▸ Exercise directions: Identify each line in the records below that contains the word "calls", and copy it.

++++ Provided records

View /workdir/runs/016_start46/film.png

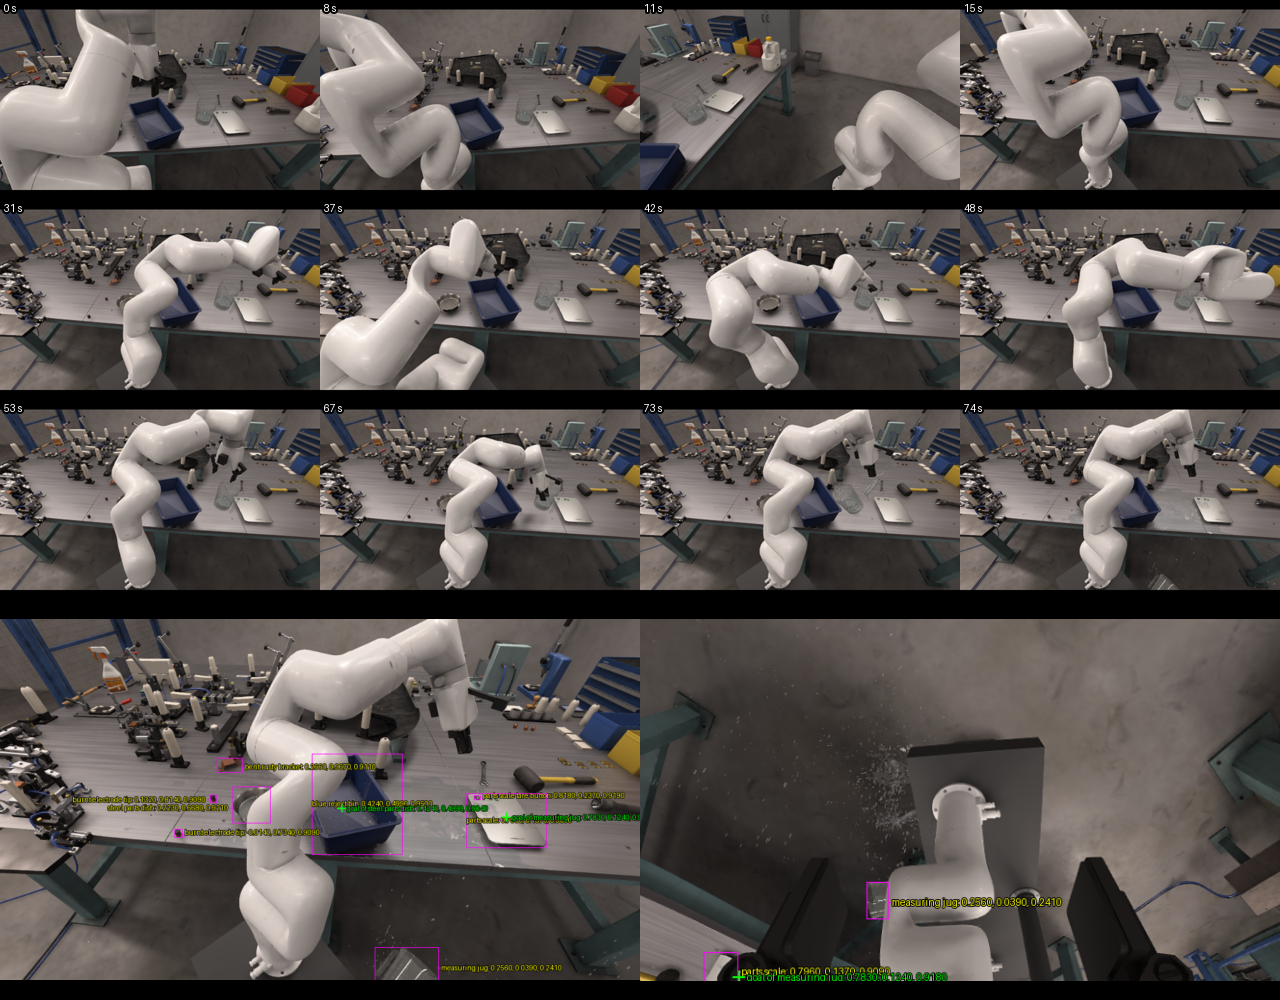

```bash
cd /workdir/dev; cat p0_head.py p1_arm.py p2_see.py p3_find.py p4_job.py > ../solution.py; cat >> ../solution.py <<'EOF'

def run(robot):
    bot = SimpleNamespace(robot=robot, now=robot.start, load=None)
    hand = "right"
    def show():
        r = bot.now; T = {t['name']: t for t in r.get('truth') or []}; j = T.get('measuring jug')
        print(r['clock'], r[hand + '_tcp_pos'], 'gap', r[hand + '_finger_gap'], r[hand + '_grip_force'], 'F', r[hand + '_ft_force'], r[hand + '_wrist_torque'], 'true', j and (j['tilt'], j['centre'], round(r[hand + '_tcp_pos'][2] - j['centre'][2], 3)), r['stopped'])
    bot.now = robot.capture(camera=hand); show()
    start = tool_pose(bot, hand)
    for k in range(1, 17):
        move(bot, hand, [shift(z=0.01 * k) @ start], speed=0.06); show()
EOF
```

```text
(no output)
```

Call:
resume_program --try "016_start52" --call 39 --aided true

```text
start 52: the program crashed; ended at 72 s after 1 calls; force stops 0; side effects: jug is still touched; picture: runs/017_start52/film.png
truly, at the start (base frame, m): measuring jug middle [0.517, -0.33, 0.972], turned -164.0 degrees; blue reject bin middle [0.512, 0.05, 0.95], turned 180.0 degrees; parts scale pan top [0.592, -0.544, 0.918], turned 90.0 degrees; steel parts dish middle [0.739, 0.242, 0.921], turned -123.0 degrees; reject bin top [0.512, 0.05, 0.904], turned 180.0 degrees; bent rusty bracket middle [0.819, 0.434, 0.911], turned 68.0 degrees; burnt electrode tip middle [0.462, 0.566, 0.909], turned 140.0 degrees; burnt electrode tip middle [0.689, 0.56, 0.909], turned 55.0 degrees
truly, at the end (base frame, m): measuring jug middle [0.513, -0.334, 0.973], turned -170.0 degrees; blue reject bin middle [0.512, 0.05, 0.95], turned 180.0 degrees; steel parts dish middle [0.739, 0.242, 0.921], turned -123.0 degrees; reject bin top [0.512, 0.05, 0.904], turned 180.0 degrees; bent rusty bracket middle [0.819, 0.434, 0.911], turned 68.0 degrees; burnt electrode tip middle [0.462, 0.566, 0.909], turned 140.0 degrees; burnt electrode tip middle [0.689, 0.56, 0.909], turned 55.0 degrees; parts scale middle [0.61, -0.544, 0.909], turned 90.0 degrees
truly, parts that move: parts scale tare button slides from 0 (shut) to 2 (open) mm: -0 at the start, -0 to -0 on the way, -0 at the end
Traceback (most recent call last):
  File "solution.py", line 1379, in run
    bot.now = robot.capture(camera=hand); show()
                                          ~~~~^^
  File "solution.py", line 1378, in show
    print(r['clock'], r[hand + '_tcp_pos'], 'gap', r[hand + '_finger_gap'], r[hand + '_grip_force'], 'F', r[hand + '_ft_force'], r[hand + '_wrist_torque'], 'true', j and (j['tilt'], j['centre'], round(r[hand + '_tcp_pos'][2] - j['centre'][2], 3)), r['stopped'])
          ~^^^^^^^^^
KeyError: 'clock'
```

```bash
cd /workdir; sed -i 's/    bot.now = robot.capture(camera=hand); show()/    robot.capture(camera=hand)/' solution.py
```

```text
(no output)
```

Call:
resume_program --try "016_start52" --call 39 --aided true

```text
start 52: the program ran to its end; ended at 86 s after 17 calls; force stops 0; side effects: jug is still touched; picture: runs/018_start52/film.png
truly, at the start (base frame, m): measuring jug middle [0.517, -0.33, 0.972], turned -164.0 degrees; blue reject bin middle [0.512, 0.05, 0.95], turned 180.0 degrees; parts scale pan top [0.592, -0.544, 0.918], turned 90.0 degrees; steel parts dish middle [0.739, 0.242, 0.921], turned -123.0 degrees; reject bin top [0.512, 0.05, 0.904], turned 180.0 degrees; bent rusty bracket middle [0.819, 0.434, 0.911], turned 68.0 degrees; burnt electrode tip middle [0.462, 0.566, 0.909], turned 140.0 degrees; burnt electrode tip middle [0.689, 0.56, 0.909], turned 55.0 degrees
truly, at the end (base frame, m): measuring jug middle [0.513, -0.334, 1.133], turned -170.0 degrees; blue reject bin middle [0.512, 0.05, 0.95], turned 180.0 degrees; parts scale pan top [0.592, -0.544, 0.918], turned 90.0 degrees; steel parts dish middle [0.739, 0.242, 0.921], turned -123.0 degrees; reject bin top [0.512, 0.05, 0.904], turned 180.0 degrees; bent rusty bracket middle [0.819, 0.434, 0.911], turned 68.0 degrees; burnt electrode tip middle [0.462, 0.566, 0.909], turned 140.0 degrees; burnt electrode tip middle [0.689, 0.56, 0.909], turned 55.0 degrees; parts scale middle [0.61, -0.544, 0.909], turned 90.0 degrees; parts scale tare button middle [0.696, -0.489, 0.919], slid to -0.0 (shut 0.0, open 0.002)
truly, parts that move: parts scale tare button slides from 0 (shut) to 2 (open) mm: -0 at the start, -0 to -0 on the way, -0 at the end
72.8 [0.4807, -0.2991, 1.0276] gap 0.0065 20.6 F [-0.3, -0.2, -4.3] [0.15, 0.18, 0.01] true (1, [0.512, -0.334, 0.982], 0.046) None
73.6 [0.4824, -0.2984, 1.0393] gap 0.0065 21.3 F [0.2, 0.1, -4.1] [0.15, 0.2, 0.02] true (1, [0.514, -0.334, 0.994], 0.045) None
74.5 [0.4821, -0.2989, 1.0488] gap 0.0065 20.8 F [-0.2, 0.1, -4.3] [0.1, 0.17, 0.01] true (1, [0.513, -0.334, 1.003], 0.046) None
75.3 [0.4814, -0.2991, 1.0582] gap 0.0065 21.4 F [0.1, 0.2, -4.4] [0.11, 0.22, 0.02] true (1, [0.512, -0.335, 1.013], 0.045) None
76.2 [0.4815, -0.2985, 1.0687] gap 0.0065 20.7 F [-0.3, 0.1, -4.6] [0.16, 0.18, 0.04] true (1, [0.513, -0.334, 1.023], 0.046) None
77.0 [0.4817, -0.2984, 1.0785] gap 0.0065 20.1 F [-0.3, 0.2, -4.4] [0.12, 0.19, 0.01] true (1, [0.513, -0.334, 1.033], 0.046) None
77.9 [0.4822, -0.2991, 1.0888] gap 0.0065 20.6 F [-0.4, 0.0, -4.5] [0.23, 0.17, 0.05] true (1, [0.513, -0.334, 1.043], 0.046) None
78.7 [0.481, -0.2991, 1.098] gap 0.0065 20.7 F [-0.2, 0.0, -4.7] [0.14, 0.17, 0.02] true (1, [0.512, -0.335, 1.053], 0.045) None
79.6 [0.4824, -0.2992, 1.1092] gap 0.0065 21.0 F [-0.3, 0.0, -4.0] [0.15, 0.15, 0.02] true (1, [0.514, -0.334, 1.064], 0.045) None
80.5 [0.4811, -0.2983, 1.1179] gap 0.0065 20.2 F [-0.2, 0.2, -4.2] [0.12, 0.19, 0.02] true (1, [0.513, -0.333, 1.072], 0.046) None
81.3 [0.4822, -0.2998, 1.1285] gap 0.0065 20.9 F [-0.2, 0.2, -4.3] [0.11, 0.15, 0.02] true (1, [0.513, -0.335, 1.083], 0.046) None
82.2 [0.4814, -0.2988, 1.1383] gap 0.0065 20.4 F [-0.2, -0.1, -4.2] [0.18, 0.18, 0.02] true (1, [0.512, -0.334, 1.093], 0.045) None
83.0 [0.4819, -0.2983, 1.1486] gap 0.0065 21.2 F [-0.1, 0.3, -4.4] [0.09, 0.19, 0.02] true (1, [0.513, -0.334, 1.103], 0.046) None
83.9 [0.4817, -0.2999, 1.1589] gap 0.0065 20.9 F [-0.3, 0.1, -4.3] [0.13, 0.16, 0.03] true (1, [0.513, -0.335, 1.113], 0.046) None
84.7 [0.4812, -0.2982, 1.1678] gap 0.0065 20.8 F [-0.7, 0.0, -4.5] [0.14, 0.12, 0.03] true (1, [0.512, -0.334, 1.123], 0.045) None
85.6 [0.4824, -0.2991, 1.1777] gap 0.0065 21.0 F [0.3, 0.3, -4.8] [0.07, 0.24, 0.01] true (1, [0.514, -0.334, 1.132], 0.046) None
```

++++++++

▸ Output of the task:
start 52: the program crashed; ended at 72 s after 1 calls; force stops 0; side effects: jug is still touched; picture: runs/017_start52/film.png
start 52: the program ran to its end; ended at 86 s after 17 calls; force stops 0; side effects: jug is still touched; picture: runs/018_start52/film.png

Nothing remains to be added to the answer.